Hi, I would like to ask for criticism and feedback on my CV and/or Coverletter please. Is this the right place for that? I’ve applied for 30 - 40 web development jobs but haven’t had a single interview.
HI @alexknz !
You can ask for feedback on your resume.
Just add a PDF copy to this post.
Hey there,
please also add how you communicate with the companies before you send them your resume/CV.
Added link to PDF, thanks.
I don’t communicate with them before the application. I’ve only applied to jobs advertised on various web sites. I haven’t sent any unsolicited applications.
Should I be doing that? If yes how do I do it?
The first thing I’d do is compress to one page. Also, put your hardest hitting info an the top and bottom of that one page.
I agree with placing your most important information at the top and keeping it one page.
Your most important information, IMO is your work experience and education.
I would move this out of work experience.
2019 – Current: Web Development Certifications and Projects
Projects should be its own category.
I also think you can restructure the summary of skills and experience section.
I think that section needs to be a lot shorter and more concise.
You have to remember that people are only going to scan your resume for a few seconds before moving onto the next one.
Keep it clean, short and concise.
Hope that helps!
Page 1 is “dev-for-dev” style, but the first bouncer is a HR person.
dev-for-dev: I use ReactJS and NextJS to connect with a REST API that sends back JSON from an ExpressJS server and MongoDB database
dev-for-HR: I love to build well-designed, performant web applications with JavaScript
Page 2 shows that you have 9y (!) of real life experience as a dev in companies and a university degree in Software Engineering, don’t hide this stuff. I didn’t expect this plot twist.
That’s excellent thank you . It’s very helpful, I hadn’t thought about this stuff.
I thought to list the technologies at the start as the HR person is the one writing the job ad? So they list on their own ad the tech they want like “JavaScript, React, Node” etc. I was trying to make it clear for them that I know the tech they are asking for.
I graduated a long time ago and I put the work experience at the end because I didn’t think it was relevant for web development jobs I’ve been applying for.
I thought it might turn people off as they might think “This guy is old and he has some years experience but none of it is relevant to web development and he’s applying for a lower-level web development job…”

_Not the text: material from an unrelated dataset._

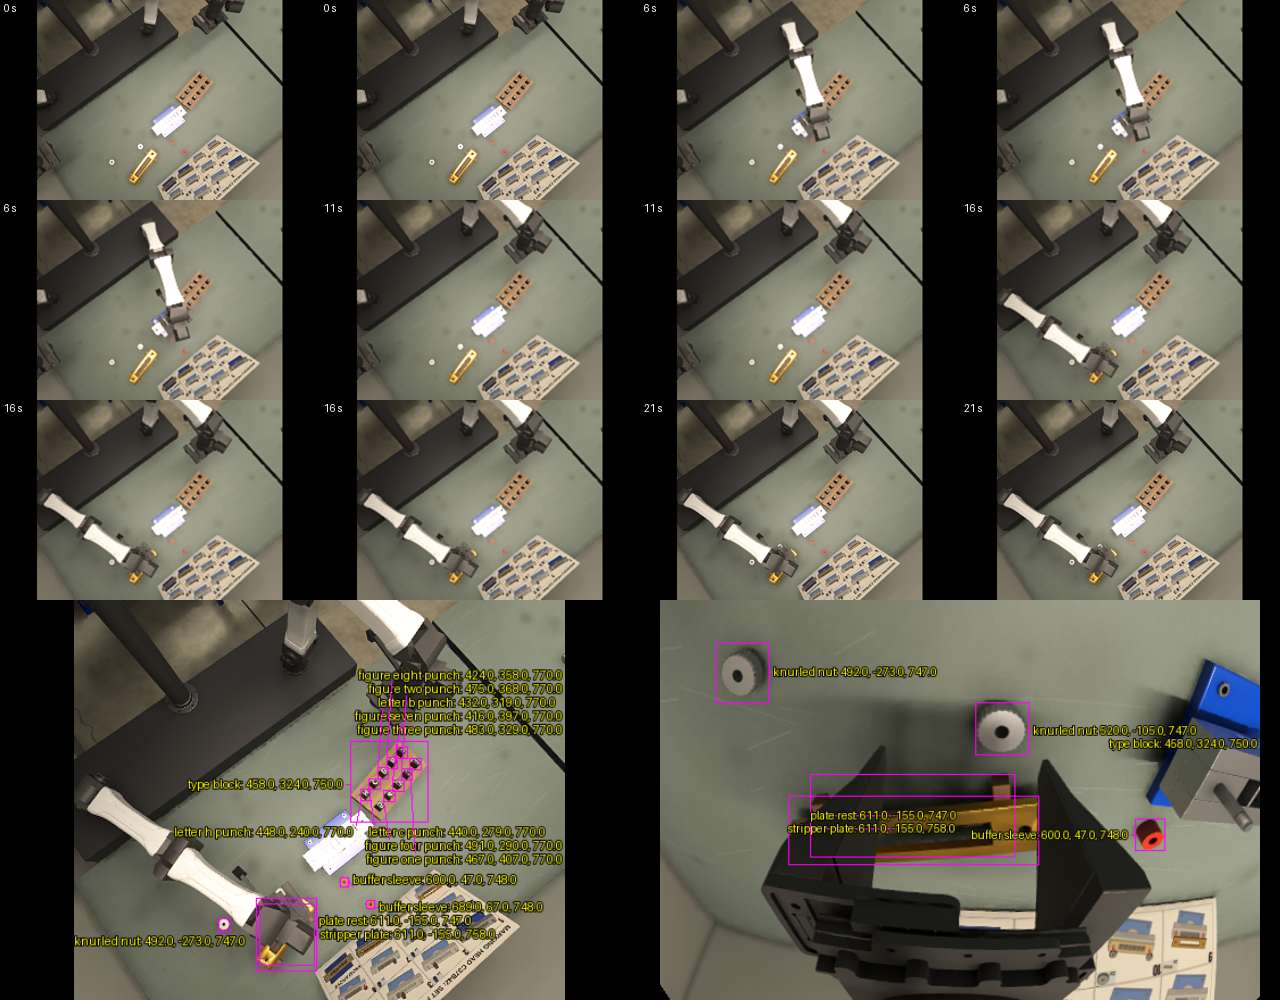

Anyway thanks again this is quite useful. I have compressed it down to one page and I think all the important information is there and should be easily scannable.
That’s very helpful, thank you . I have reduced it to one page. I think it’s much better now and all the key information is still present.
You didn’t say what you did to reduce it to 1 page, so I’m going to assume the following is still intact:
- Repeating your name twice at the top is pointless. Delete one of those to reclaim some space.
- Generally you need both a LinkedIn profile and a GitHub profile link.
- You don’t need the Summary of Interests section. I’d recommend deleting it as it adds nothing of value.
- Re-write so that you don’t have full sentences in the “Summary of Relevant Skills/Experience” section. That should be a short list of your skills and nothing more - i.e., HTML, JavaScript, etc. Just put the keywords down. Don’t write in sentences, even short ones.
- Don’t use footnotes. Embed your links directly, or make them clickable links.
- “Studying web development and working on web development projects” doesn’t sound like work experience. If you haven’t been working since 2019, then you need a better way to re-frame what you’ve been doing, and it shouldn’t be going in your Work Experience section.
- Your individual work experience positions need to be better formatted. Show a better visual separation between your position, the company, and the location. Also your locations need to be consistent. If you traveled around the world, then all of them need to be in City, Country format.
- freeCodeCamp doesn’t count as education unfortunately. You should delete that. Plus it doesn’t add anything if you have a Software Engineering degree from a university.
- Delete the References section. That doesn’t add anything and goes without saying.